Michael Szalay, chair of English at Irvine, shared news of Carlson’s departure with the department in an email obtained by the Los Angeles Times, saying, “He had been mulling this course of action for some time, and the decision was his, and his alone.” Szalay, who did not cite a specific reason for the decision, said that Carlson “has been an integral part of our department for many years, and his extraordinary generosity and diligence have shaped our renowned M.F.A. program especially in countless ways … Please join me in wishing him the very best in his future endeavors. Ron, you will be missed.”
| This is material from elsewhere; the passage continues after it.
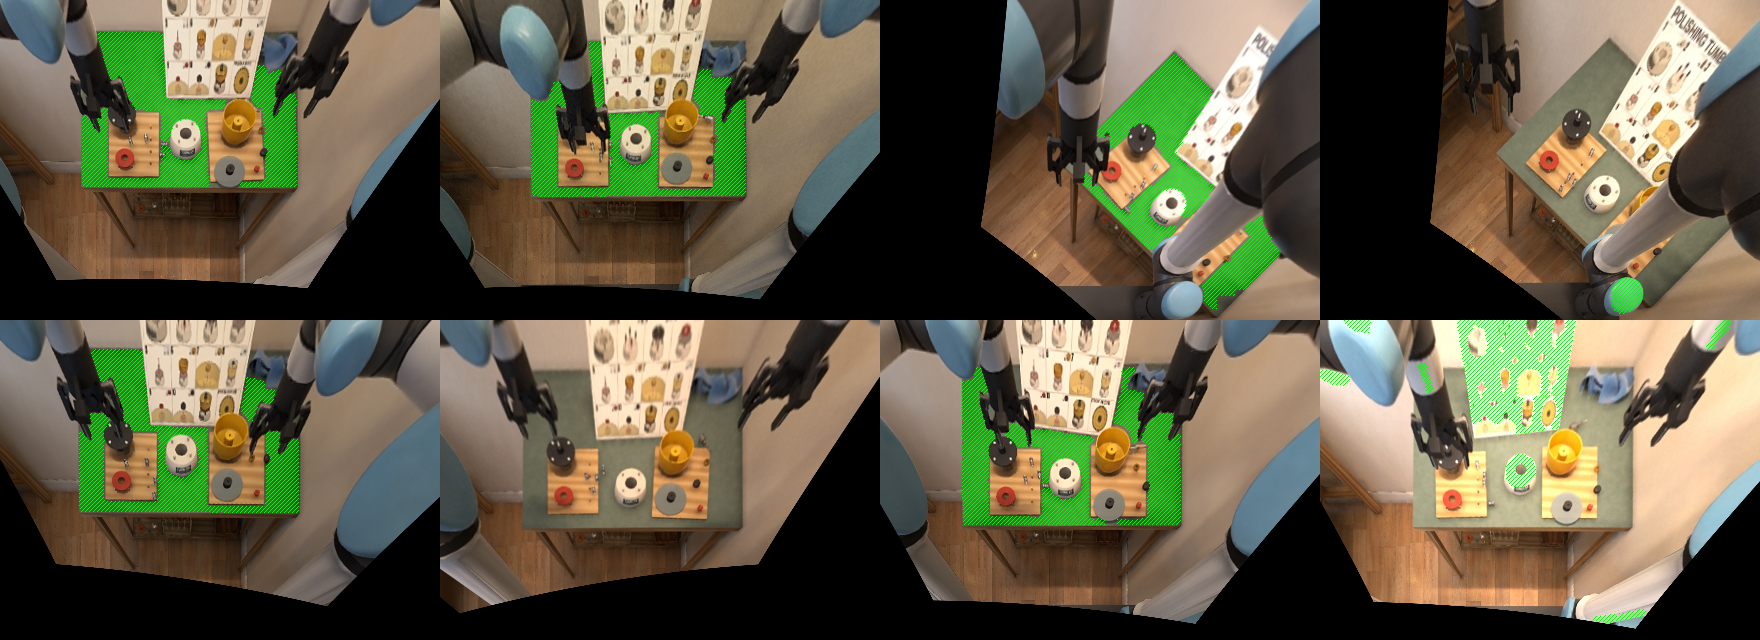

The university said in a statement that it first heard about the Hotchkiss report through news reports, and is “disturbed by the conduct it described. Upon learning about the report, we accepted Professor Carlson’s immediate resignation. There have been no formal reports of similar conduct during his employment.” Carlson came to Irvine in 2006. Before that he taught at Arizona State University.

Carlson’s and Morgan’s cases differ in obvious ways. Most significantly, Morgan served jail time and Carlson’s alleged crime was never reported until recently. But both raise questions about how universities should deal with revelations about faculty members’ past misconduct. Carlson appeared to make the decision for Irvine, while Morgan, backed by his union, successfully argued that he is no longer a threat to public safety.